Other than perhaps considering precision chemo as a modality for listings requiring “multimodal” therapy as criteria, I do not see precision/genetically targeted therapy as affecting the disability program any time in the near future.
CMRyan MD, DAL RO
Without having done an extensive review of the medical literature to research the effectiveness and outcome of the multiple (27 types of cancer involving over 100 therapeutic agents as noted on the NCI website alone) medical trials:
1. Time to effectiveness is unknown, but when it becomes known and is the accepted medical practice, there may be listings considered to be under disability for more than 12 months from the date of diagnosis/initiation of treatment that might be reduced to 12 months. Too early to tell.

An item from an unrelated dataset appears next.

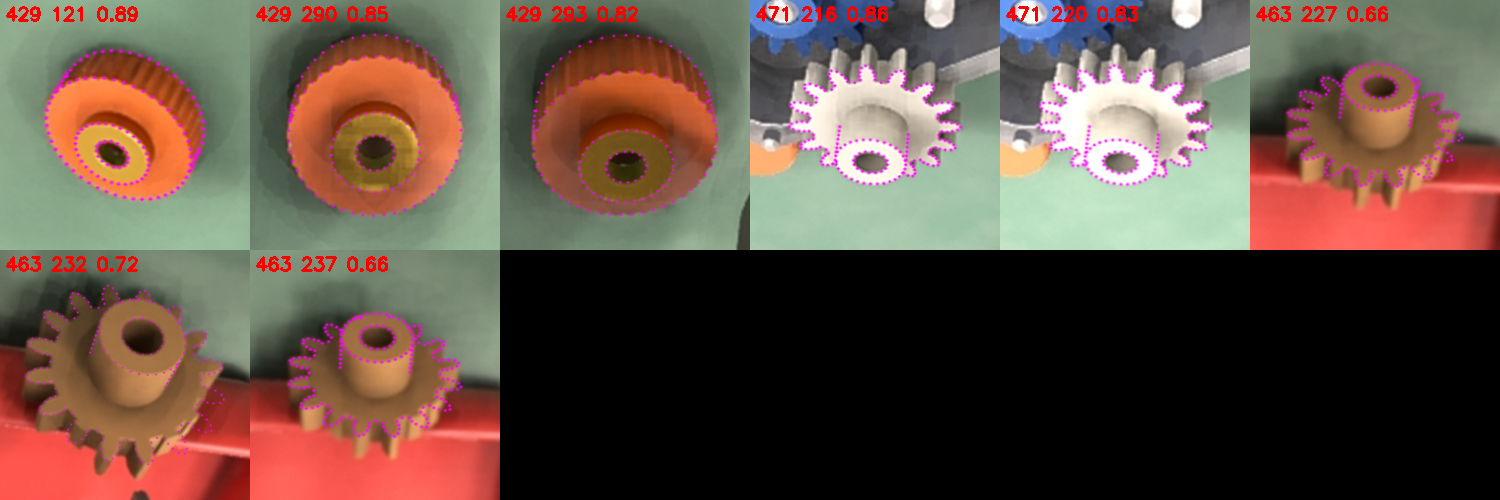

2. Response to treatment in the setting of metastatic disease is unknown, but in some cases, trials may show resolution of metastatic disease within weeks to months, so that simply having metastatic lesions would no longer be a reason to satisfy listing level severity. Again, these are early days.
3. Language including genetically targeted therapy as a form of multimodal treatment would need to be considered.
Overall, it seems too early to change very much in the listings.